Le sceau « Da Liu »

Le Han Guan Jiu Yi indique : « Avant les Qin, le peuple portait des rubans avec des sceaux en or, jade, argent, bronze, corne de rhinocéros et ivoire ; c’étaient des sceaux d’un pouce carré, chacun portant ce qu’il préférait. Depuis les Qin, seul le Fils du Ciel appelle le sceau “xi” et utilise le jade ; les ministres n’osent pas l’utiliser. » Il précise aussi : « Les princes (zhuhou wang) utilisaient des sceaux d’or à bouton de chameau, portant la mention “xi”. » « Le prince héritier utilisait un sceau d’or à bouton de tortue, l’inscription disant “zhang”. » « Les marquis (che hou) utilisaient un sceau d’or à ruban pourpre. »
Liu He, marquis de Haihun, relevait du rang de che hou. Il aurait donc dû posséder un sceau d’or à bouton de tortue, et non un sceau en jade. Selon le Han Guan Jiu Yi, l’empereur et les princes emploient « xi », tandis que les fonctionnaires de 600 à 200 shi utilisent des « yin » de bronze à bouton en forme de nez. On peut ainsi savoir que le « Da Liu Ji Yin » est un sceau contraire aux usages. Liu He était marquis ; il n’aurait pas dû utiliser le jade, ni avoir un bouton de tortue, tandis que « yin » est le terme générique pour les sceaux des fonctionnaires de 600 à 200 shi. Ce sceau porte donc des signes d’un statut impérial ainsi que d’un fonctionnaire ordinaire, ce qui renvoie peut‑être au statut et aux circonstances particuliers du marquis de Haihun, et reflète possiblement l’état d’esprit lors de sa fabrication. « Da Liu Yin », c’est‑à‑dire « Sceau d’enregistrement du Grand Han », met en évidence le caractère particulier de l’identité de Liu He.
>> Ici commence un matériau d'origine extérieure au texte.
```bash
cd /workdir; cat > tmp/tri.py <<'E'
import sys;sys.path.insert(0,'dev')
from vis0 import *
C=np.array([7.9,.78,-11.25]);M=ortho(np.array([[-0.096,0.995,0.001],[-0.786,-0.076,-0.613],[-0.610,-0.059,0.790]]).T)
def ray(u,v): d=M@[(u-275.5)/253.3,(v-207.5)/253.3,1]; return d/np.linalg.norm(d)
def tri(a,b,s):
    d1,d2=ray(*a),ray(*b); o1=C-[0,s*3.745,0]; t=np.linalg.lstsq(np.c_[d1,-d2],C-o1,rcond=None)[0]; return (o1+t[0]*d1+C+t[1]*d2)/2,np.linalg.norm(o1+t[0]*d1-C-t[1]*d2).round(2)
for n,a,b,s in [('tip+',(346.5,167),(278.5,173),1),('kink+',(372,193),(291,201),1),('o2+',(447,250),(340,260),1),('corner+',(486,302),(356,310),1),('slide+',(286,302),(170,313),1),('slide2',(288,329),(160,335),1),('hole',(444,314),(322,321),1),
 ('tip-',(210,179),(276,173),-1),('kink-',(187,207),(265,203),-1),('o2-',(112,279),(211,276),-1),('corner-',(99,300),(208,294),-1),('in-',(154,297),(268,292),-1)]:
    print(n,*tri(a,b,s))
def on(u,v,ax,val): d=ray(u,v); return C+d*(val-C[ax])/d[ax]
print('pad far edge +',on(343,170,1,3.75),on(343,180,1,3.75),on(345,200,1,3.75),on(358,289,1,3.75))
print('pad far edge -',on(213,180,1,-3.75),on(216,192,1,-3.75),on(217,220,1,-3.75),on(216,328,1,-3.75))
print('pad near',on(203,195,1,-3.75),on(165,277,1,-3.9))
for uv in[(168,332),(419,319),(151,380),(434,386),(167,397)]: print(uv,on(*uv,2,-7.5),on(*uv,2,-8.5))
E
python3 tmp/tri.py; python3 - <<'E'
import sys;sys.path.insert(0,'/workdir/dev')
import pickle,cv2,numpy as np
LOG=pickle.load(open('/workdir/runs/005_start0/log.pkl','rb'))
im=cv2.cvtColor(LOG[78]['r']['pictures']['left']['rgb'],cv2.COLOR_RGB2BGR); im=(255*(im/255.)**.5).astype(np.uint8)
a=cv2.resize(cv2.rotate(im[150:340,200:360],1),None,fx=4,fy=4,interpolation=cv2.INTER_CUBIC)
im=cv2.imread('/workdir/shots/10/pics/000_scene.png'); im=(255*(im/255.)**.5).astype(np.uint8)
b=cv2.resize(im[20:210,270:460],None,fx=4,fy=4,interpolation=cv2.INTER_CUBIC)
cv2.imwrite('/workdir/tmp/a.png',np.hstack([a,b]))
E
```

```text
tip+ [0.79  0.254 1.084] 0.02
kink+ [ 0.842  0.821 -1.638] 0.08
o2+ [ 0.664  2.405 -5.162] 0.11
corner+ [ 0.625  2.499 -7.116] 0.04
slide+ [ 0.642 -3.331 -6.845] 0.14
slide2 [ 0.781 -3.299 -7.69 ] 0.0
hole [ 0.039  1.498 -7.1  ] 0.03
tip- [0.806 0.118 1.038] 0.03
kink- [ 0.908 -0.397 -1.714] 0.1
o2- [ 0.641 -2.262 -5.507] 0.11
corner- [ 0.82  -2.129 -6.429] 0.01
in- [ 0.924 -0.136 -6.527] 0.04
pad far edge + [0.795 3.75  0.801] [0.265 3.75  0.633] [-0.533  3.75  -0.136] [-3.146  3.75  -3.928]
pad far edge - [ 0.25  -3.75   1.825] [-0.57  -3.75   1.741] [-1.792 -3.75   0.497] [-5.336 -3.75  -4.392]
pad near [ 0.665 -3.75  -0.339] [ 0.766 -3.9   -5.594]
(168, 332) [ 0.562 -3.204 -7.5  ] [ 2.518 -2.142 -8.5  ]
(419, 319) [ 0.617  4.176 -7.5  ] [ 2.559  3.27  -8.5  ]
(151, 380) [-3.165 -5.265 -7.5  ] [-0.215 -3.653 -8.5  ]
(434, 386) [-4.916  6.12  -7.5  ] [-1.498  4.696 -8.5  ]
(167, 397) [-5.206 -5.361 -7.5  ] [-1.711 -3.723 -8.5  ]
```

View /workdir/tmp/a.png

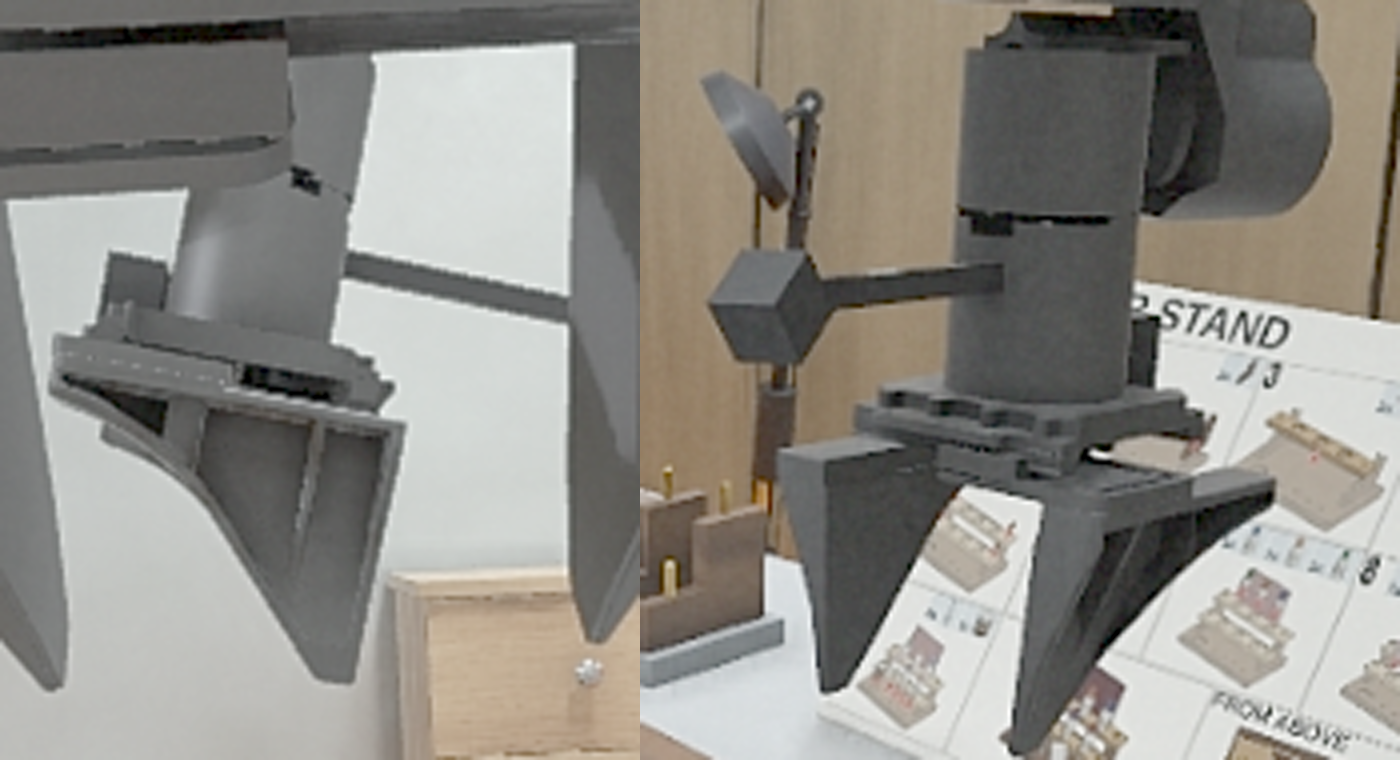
Sous les Han, lorsqu’un prince ou un marquis mourait, ou le jour de l’inhumation, la cour dépêchait des fonctionnaires pour présenter leurs condoléances, ce qui revenait en pratique à superviser le respect des règles funéraires. Le Livre des Han postérieurs, « Rites II », rapporte : « Lorsque des princes, marquis, premières épouses titrées et princesses décèdent, on leur octroie des sceaux et des écrins de jade à fils d’argent (vêtements funéraires) ; pour les grandes épouses et les princesses aînées, des fils de cuivre. Les princes, épouses, princesses, ducs, généraux et conseillers spéciaux reçoivent des objets rituels, vingt‑quatre articles des réserves impériales. Un envoyé gère les funérailles et les travaux. On utilise des cercueils de cyprès ; tous les fonctionnaires assistent à la procession, selon l’usage. Les princes, tuteurs, chanceliers, commandants et préfets dirigent les funérailles ; le Grand Héraut propose un titre posthume ; l’envoyé impérial confère jade et soie ; la date est fixée et le titre accordé selon le rite. Après l’inhumation, les officiels ôtent les vêtements de deuil grossiers conformément au code, tandis que la famille observe les rites. »
Bien qu’à sa mort le marquis de Haihun ait déjà été réduit de trois mille foyers à seulement mille, un envoyé devait encore être dépêché pour superviser. Ces deux sceaux carrés de 1,75 cm gravés « Da Liu Ji Yin » ont‑ils été des sceaux conférés par l’empereur Xuan des Han, ou des objets non conformes inhumés en privé ? La question mérite examen. Un autre sceau portant les deux caractères « Liu He » est également une pièce non réglementaire. Il s’agirait d’un sceau privé gravé lorsque Liu He, déposé, retourna dans son royaume natal de Changyi. Ayant perdu tout titre et soumis à une surveillance en tant que résident à statut spécial, il aurait dû faire graver un sceau en bronze, fer, pierre ou bois. Pourtant, dans ces circonstances, Liu He osa faire graver un sceau en jade, ce qui pourrait avoir été une exception spéciale approuvée par l’empereur Xuan : un sceau conféré après la mort, ne portant que le nom, sans fonction. Bien que roturier, il restait noble. Pris ensemble — « sceau de jade Da Liu », le nom « Liu He » et la matière « jade » — cela suggère l’attachement persistant du défunt Liu He au trône impérial, ou peut‑être la reconnaissance par l’empereur Xuan que Liu He avait autrefois été empereur des Han.